The FOMC have provided fuel for employers to create jobs, and in some cases, he said, more than enough. “I balked at pledging to hold rates low through mid-2013, and felt that ¯Operation Twist would be of doubtful efficacy except in making some quick profits for those market players who bought on the (regrettably too well circulated) rumor and sold on the news of the FOMC announcement,” Fisher said.

Contrary to reports, Fisher said, he opposition to FOMC moves was because he believed “they would do little to encourage job formation,” not for fear of inflation.

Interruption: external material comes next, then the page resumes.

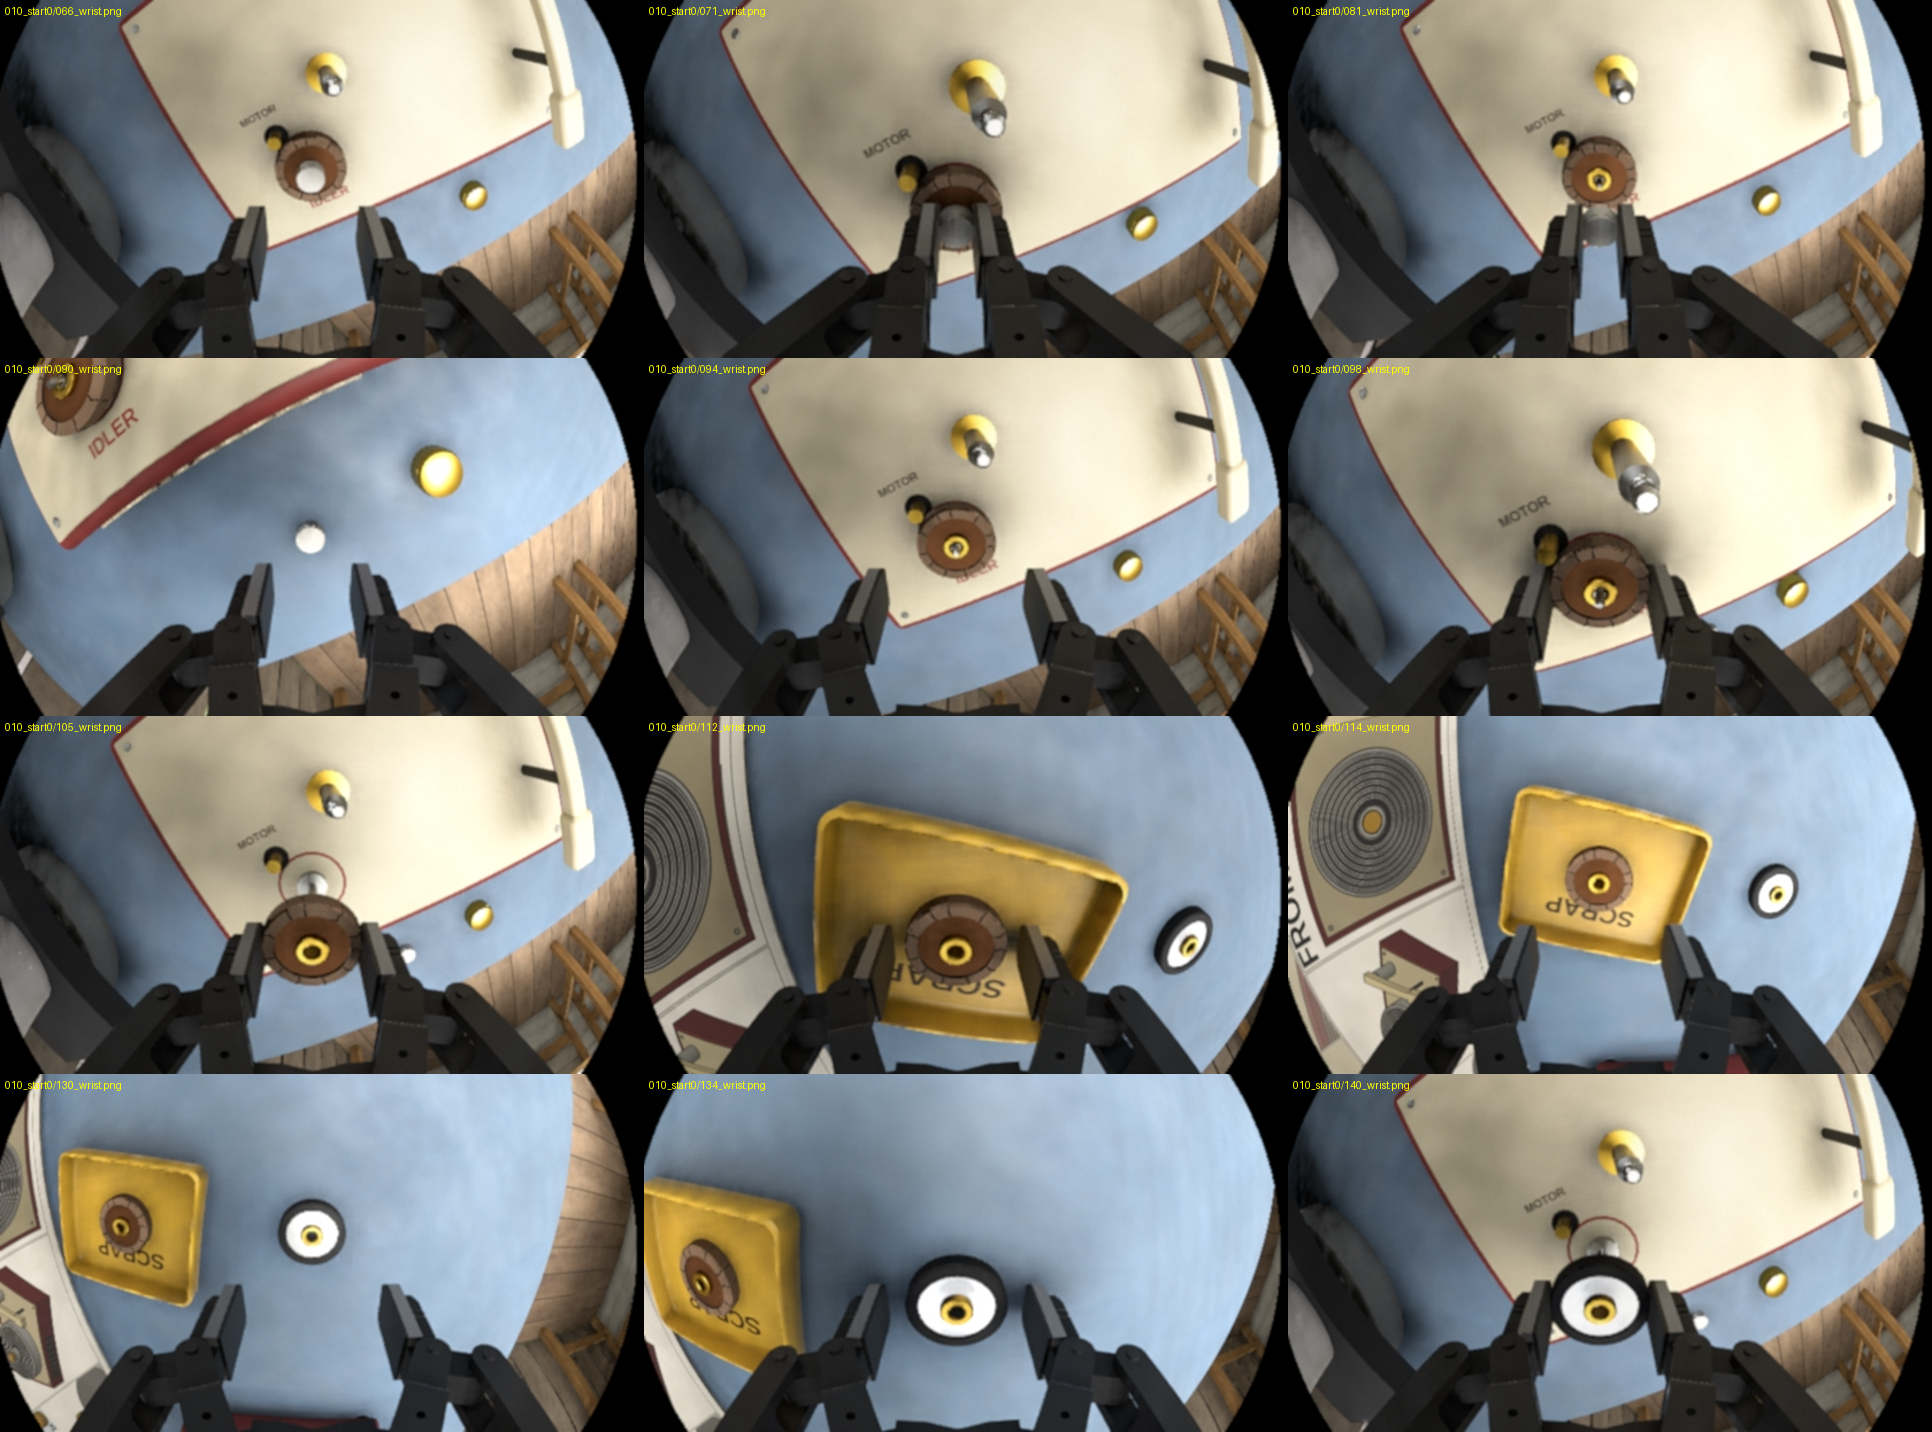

“My reluctance to support greater monetary accommodation has been based on efficacy: With businesses’ cash flow—driven by record high profits and bonus depreciation¯at an all-time high, both absolutely and as a percentage of GDP; with every survey, including those of small businesses, indicating that access to capital is widely available and attractively priced; with balance sheets having been amply reconfigured; and with bankers and nondepository financial institutions sitting on copious amounts of excess liquidity, I have argued that further accommodation was unlikely to motivate the private sector to put people back to work,” Fisher said. “It might even prove counterproductive should it give rise to fears the Fed is so hidebound by academic theory as to be blind to the practical consequences of harboring an ever-expanding balance sheet. This inevitably raises concerns we are creating distortions in the fixed income markets that inhibit proper market functioning, or concerns that¯despite our protestations to the contrary¯we are given to monetizing the government’s debt, an impulse that ultimately destroys a central bank’s credibility.”

Nonmonetary factors, he reminded are inhibiting robust job creation. One factor is the uncertainty “about the future of final demand.” While demand has slowly increased in the U.S., events in Europe, and a slowdown in emerging economies suggest business remain cautious. Fisher added, “we are innocent bystanders” when dealing with foreign economies. “There is little we can do but pray that fiscal and monetary authorities abroad get it right. So far, their moves have been less than reassuring.”

The U.S. economy appears to be improving, he said, but they “continue to sour on the other side of the Atlantic.”

But, Fisher noted, there have been great shifts in outlook over the past year, “reflecting the obvious fact that we are in an unfamiliar and rapidly changing economic environment.” In an interview published in 2009, Fisher said, “we forecast the recovery would proceed slowly, gaining momentum over time. This is indeed what has occurred, despite the doubters and skeptics, over the past two years.”